平成10年度少年の主張美濃加茂市大会から

「きれる」を本来の意味にもどしたい
最優秀賞 西中学校 橋爪夢乃さん

 「以前は(きれる)という言葉は、頭がよくまわり、物事を的確に判断できる人をさしていた。しかし、現在では宴vッツン鰍キることに使われるようになってしまった」という記事を、最近新聞で目にしました。私は、はっとさせられました。
 中学生である私の生活の中で、この「きれる」という言葉はごく日常的にとびかっています。それも、やっぱりこの新聞に書かれていたとおりの(プッツン)するという意味での使い方です。「そんなことをいうと、きれるぞ!」「あいつがあんなこというから、もう今日はきれちゃいそうだったよ」
 わたしたちは、この(きれる)を軽い冗談のつもりで使っています。笑いながら言っていることがほとんどです。でも、冷静に考えてみると、この(きれる)という言葉にはとても冷たいものを感じます。針で刺すような鋭い攻撃的な印象を受けるのは私だけでしょうか。
 今、新聞には目を疑いたくなるような中学生の(きれる)事件が次々と伝えられています。友達とけんかをして、あげくの果てには殺してしまう。親や先生をも殺してしまう。お年寄りをねらって、暴力をふるってむりやりお金を盗む…。こうしたひとつひとつの事件は、今の私にはよく理解できない部分があります。

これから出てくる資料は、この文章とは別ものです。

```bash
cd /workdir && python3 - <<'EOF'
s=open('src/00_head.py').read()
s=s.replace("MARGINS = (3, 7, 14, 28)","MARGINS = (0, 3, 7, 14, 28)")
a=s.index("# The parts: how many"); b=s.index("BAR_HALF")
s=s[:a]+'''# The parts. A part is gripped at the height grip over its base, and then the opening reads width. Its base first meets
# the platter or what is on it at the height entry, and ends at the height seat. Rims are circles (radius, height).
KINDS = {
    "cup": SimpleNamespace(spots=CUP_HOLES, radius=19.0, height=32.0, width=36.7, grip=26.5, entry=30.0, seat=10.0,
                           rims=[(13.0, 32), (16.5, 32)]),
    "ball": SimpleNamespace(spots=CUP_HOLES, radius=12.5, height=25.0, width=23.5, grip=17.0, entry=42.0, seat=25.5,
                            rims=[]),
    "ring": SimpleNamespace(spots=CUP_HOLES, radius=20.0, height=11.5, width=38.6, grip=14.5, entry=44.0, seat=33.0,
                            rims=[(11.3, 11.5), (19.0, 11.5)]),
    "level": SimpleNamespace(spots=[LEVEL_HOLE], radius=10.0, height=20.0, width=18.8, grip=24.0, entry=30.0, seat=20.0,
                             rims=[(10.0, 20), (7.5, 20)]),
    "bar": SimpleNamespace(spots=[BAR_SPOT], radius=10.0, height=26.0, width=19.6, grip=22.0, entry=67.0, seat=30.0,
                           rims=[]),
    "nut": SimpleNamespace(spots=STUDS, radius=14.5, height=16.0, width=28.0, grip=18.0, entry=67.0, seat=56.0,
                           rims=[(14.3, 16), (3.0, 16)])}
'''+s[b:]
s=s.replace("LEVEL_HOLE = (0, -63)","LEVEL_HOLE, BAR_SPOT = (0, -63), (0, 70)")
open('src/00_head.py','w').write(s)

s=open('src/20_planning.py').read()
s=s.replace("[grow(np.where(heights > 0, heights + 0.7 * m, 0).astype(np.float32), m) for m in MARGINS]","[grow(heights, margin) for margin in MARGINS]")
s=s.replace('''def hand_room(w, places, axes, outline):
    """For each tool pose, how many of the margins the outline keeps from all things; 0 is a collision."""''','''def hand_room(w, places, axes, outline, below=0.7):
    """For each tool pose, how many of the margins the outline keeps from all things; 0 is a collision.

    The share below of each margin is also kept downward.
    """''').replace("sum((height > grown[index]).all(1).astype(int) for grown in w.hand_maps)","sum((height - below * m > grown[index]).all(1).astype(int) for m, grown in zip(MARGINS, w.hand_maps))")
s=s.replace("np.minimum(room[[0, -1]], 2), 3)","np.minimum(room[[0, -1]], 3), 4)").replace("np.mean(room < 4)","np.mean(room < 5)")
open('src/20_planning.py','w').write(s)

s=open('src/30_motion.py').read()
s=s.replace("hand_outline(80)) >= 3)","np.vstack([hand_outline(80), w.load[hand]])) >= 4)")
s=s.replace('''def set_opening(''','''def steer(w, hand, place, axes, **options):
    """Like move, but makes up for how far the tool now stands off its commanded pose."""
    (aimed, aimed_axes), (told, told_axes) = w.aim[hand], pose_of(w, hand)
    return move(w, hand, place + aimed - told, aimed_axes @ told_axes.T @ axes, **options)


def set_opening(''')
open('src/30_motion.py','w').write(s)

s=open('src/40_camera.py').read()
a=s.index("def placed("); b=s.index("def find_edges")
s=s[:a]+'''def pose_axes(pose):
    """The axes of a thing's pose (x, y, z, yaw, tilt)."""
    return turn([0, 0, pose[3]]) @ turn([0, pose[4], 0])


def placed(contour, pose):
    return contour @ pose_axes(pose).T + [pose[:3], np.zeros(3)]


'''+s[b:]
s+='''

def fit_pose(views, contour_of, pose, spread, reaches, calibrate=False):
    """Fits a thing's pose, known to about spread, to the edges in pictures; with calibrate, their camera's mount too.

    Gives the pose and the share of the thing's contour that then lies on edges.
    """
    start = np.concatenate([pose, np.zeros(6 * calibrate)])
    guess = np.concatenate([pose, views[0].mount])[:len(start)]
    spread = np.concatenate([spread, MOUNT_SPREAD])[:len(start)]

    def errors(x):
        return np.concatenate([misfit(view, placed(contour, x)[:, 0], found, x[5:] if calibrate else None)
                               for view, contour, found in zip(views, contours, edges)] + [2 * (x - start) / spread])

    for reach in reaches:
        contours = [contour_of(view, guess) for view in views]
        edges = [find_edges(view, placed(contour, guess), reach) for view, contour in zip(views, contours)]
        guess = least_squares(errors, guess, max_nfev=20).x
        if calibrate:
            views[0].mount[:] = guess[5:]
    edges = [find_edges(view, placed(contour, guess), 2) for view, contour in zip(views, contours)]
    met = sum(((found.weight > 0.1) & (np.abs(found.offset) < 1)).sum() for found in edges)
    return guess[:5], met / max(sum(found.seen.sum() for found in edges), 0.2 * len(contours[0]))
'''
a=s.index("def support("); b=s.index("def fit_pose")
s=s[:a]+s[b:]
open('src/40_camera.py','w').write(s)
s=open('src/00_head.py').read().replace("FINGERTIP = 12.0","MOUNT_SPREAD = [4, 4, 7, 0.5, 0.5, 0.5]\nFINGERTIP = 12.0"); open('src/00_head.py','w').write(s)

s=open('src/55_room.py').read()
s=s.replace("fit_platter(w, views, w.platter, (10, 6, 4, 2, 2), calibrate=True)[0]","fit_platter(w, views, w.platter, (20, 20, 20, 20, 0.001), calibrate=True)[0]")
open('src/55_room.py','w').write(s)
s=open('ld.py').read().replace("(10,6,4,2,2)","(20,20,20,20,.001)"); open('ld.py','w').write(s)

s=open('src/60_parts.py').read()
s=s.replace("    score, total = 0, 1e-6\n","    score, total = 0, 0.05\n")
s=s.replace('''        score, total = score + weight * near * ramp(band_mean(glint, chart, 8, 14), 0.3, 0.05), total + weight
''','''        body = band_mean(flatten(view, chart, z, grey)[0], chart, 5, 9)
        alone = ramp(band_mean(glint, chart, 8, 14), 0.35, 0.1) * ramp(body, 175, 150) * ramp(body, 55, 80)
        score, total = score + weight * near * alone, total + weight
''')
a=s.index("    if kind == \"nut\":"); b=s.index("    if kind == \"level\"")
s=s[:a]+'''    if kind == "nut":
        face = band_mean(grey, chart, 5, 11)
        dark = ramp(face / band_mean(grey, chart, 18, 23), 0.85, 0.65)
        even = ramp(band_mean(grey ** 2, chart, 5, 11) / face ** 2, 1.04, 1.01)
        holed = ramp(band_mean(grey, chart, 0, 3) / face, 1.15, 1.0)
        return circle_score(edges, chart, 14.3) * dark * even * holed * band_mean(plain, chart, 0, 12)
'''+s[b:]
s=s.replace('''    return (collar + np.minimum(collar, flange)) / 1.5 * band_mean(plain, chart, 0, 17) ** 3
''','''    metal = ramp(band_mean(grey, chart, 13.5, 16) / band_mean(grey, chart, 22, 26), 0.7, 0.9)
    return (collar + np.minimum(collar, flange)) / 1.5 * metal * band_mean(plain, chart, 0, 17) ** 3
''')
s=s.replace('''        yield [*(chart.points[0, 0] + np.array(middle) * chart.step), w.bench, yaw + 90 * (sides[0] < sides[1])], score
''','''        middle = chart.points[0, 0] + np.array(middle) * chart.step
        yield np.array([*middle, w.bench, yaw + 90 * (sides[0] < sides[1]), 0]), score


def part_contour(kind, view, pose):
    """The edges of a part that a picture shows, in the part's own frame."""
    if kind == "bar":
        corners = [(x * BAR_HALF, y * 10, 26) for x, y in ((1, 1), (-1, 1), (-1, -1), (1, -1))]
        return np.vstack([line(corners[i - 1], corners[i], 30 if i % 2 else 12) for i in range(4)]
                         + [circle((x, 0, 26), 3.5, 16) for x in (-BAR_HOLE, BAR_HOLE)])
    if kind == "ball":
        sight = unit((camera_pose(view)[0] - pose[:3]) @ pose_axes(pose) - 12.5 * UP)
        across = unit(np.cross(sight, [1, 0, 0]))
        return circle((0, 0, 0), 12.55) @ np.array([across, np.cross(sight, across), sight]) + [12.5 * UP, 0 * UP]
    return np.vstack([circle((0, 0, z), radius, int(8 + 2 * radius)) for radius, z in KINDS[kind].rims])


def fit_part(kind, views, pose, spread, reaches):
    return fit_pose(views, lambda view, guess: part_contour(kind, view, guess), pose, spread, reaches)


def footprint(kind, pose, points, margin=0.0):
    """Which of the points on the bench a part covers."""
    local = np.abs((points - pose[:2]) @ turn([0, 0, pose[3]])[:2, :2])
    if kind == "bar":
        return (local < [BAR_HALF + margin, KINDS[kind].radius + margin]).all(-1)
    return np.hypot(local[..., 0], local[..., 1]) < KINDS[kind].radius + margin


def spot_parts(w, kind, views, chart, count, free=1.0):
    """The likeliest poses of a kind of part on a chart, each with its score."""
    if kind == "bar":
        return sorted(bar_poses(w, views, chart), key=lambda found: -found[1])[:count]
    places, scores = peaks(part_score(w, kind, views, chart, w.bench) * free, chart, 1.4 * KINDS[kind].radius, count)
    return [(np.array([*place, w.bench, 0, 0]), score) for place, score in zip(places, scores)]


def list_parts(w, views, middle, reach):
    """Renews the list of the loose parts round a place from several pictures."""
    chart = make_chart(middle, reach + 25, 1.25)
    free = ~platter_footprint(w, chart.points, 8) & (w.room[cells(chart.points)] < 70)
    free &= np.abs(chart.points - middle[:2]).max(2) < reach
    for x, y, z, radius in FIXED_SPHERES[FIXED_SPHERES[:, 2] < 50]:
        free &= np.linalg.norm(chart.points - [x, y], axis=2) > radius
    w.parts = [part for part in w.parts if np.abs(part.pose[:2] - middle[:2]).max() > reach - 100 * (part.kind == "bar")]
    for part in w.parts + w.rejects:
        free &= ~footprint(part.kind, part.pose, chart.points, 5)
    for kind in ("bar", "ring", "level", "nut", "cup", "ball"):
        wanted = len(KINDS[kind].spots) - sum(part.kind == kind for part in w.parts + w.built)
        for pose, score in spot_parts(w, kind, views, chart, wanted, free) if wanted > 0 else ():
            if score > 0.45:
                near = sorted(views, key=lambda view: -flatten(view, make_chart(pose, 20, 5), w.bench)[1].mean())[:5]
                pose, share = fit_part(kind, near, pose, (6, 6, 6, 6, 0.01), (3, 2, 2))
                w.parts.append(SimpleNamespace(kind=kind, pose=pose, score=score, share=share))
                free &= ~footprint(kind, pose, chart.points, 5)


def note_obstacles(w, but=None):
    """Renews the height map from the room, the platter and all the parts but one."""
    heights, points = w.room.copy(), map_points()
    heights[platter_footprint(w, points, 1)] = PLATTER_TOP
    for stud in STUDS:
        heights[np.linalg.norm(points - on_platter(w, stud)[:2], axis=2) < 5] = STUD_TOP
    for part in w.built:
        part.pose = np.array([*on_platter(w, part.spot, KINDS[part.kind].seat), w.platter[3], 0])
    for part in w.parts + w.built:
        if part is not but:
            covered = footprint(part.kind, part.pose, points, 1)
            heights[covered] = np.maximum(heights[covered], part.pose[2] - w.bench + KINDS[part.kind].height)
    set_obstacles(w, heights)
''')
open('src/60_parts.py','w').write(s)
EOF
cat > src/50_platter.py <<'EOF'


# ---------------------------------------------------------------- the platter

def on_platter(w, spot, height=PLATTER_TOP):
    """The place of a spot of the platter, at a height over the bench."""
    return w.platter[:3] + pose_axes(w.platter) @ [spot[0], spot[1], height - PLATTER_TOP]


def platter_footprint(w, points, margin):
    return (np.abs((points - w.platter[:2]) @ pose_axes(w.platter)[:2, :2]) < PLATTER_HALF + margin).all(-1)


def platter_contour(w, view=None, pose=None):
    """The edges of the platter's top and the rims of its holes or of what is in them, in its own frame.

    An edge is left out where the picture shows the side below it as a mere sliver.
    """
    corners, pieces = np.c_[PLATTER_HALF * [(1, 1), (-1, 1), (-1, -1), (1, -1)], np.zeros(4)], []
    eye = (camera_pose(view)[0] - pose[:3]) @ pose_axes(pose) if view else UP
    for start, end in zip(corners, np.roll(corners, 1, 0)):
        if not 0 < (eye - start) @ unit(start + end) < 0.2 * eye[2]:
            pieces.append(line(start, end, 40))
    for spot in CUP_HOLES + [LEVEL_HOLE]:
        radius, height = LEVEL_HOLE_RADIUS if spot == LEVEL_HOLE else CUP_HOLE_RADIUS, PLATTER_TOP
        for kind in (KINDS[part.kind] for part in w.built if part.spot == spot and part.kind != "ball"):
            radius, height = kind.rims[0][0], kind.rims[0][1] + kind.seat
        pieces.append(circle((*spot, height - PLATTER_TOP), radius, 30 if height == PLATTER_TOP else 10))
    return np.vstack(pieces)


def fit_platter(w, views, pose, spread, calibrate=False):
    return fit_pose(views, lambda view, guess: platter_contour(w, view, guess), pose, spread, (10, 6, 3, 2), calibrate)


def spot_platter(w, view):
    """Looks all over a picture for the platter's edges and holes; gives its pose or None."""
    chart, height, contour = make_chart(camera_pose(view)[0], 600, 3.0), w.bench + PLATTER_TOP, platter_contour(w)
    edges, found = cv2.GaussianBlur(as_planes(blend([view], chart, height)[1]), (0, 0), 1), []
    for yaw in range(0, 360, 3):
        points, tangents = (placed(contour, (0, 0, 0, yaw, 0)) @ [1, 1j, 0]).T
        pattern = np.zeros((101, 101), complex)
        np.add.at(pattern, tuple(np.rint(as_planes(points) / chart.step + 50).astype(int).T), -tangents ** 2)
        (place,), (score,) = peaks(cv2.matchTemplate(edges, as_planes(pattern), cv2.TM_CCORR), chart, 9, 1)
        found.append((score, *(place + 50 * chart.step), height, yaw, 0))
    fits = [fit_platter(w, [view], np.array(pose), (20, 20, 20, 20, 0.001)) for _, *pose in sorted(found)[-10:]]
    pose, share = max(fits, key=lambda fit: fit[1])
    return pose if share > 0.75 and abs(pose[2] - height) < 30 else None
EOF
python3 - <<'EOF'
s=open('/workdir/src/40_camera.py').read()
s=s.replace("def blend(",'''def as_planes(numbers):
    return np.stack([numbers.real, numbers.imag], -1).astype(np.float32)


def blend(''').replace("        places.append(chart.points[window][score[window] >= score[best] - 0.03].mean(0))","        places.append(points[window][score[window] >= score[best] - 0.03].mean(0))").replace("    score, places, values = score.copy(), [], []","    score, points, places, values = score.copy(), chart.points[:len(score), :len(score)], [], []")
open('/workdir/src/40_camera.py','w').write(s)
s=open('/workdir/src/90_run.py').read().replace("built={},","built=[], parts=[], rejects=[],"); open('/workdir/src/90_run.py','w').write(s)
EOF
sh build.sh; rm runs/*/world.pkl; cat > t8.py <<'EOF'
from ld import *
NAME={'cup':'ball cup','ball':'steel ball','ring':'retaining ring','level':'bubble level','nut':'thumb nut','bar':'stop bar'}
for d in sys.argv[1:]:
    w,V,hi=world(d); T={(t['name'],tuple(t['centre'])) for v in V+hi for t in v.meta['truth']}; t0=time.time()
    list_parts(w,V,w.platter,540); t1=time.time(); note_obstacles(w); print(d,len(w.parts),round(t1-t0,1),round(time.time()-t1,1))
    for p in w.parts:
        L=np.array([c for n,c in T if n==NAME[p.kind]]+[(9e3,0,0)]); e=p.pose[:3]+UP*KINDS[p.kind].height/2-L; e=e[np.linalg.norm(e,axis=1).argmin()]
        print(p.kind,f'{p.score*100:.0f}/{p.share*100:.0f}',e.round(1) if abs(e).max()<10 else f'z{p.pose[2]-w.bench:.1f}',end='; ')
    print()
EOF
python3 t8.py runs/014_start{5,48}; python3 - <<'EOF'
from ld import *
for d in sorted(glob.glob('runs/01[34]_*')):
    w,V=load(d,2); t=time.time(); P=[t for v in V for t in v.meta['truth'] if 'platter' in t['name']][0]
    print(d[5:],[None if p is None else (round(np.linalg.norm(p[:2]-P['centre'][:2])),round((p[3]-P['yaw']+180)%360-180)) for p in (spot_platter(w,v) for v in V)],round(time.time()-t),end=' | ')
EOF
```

 しかし、じっくりと自分自身を見つめ直してみると、私にもよく似たことがあります。先日、夕食が終わってゴロゴロとしている私が、母にお風呂に入るように言われたときもそうでした。注意をしてくれた母に対して、私は「わかっとる!うるさい!」と強く反発しました。その口調は、とてもつんつんしていました。心の中では、母の言うことはよくわかっていました。しかし、その時の私は、イライラとした感情を押さえきれませんでした。先ほどの事件と、全く同じです。
 では、なぜ私たち中学生が、こんなにも自分の感情を抑えきれない行動に出てしまうのでしょうか。
 私たちは、今、欲しいものなら何でも手に入る時代に生きています。携帯電話だって持っている中学生はそんなに珍しくありません。遊び相手がいなくても、テレビゲームがあればそれなりに一人でも楽しい時間ができます。おなかがすけば、どんなに遅くてもコンビニで手に入ります。しかし、こうした一見便利で「楽園」のような今の私たちの生活には、何かが欠けているような気がします。
 私は、家族といろいろな話をします。一日のできごとを話しながら、言いたいことを思う存分しゃべっています。時にはけんかもします。でも、気分的にすっきりとします。しかし、中には親が仕事で忙しくて、親と顔もあわせないという友達もいます。夕飯をいつも一人で食べている子もいるということを聞いたことがあります。そういえば、学校でも時間に追われて、ゆっくりと友達や先生と会話をする時間が少なくなってきているような気もします。こうした中で、私たちはさびしさやイライラした気持ちを心にためています。それが、他人から見たら「ちょっとしたこと」と思えるようなことにも、腹をたててしまう原因になっていると思います。
 実は、私たちは今、お金では買うことができない「やさしさ」に飢えています。友達や家族や先生の「あたたかさ」を求めています。新聞に載るような事件を起こした子たちだって、きっと心の中で「助けてくれ!」と叫んでいたと思います。どうにも止められない自分の感情を、だれかに止めてほしかったのだと思います。
 「プラス思考」という言葉があります。私は今、このプラス思考でいこうと思っています。腹をたてる前に、周りの人たちのよいところをたくさん見つけていく生き方をしていきたいと思います。友達にいやなことを言われても、「そうか、あんな見方もできるんだ」という考え方ができたらと努力しています。それが、私自身が本来の意味の「きれる人」に近づくスタートになるような気がしています。